Early Cancer Detection Saves Lives

A Column by Assemblyman Will Barclay
Breast cancer is one of the most common cancers among women.

According to the New York State Department of Health, more than 15,000 women are diagnosed with breast cancer and almost 2,600 women die from the disease each year in New York State.

Early detection, however, has played a tremendous role in saving lives and allowing many people to live cancer free for years after initial diagnosis.

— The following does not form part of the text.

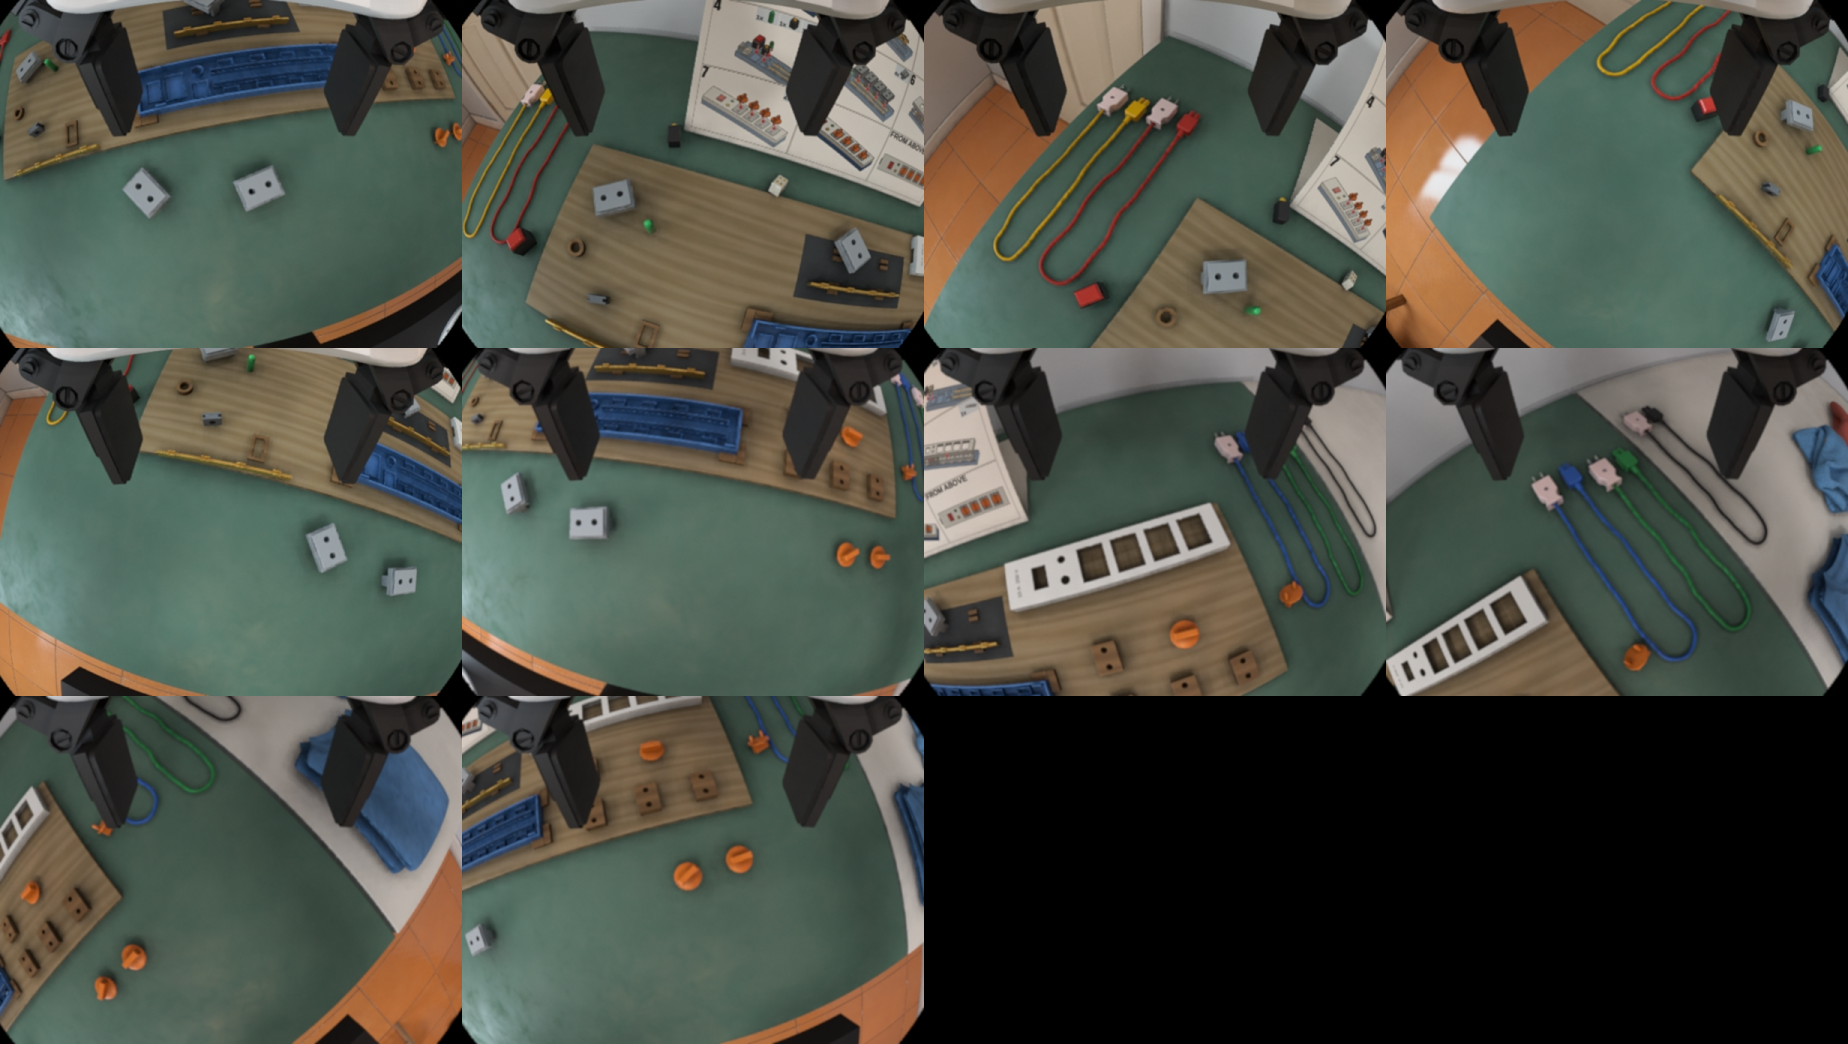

According to the American Cancer Society, an estimated 90 out of 100 women survive breast cancer for five years or more after being diagnosed thanks to early detection.

A big part of early detection involves educating the public through ongoing outreach.

In 1985, the American Cancer Society began a substantial educational outreach campaign and dedicated the month of October to breast cancer awareness.

Since then, the American Cancer Society, health care providers, public health agencies and others have worked to raise awareness to improve the rates of early detection and reduce the deaths due to breast cancer every October with Breast Cancer Awareness Month.

One of the first steps to early detection is regular mammograms.

Most health care providers recommend women have a mammogram each year.

Doctors recommend those with a family history of breast cancer should start getting mammograms at an earlier age and have them performed more often.

While certain risk factors cannot be changed, there are other steps which can be taken to reduce the risk including staying physically active, maintaining a healthy weight post-menopause and being informed about lifestyle choices.

It is also important to perform self-exams throughout the year.

Although it is rare, men can also have breast cancer.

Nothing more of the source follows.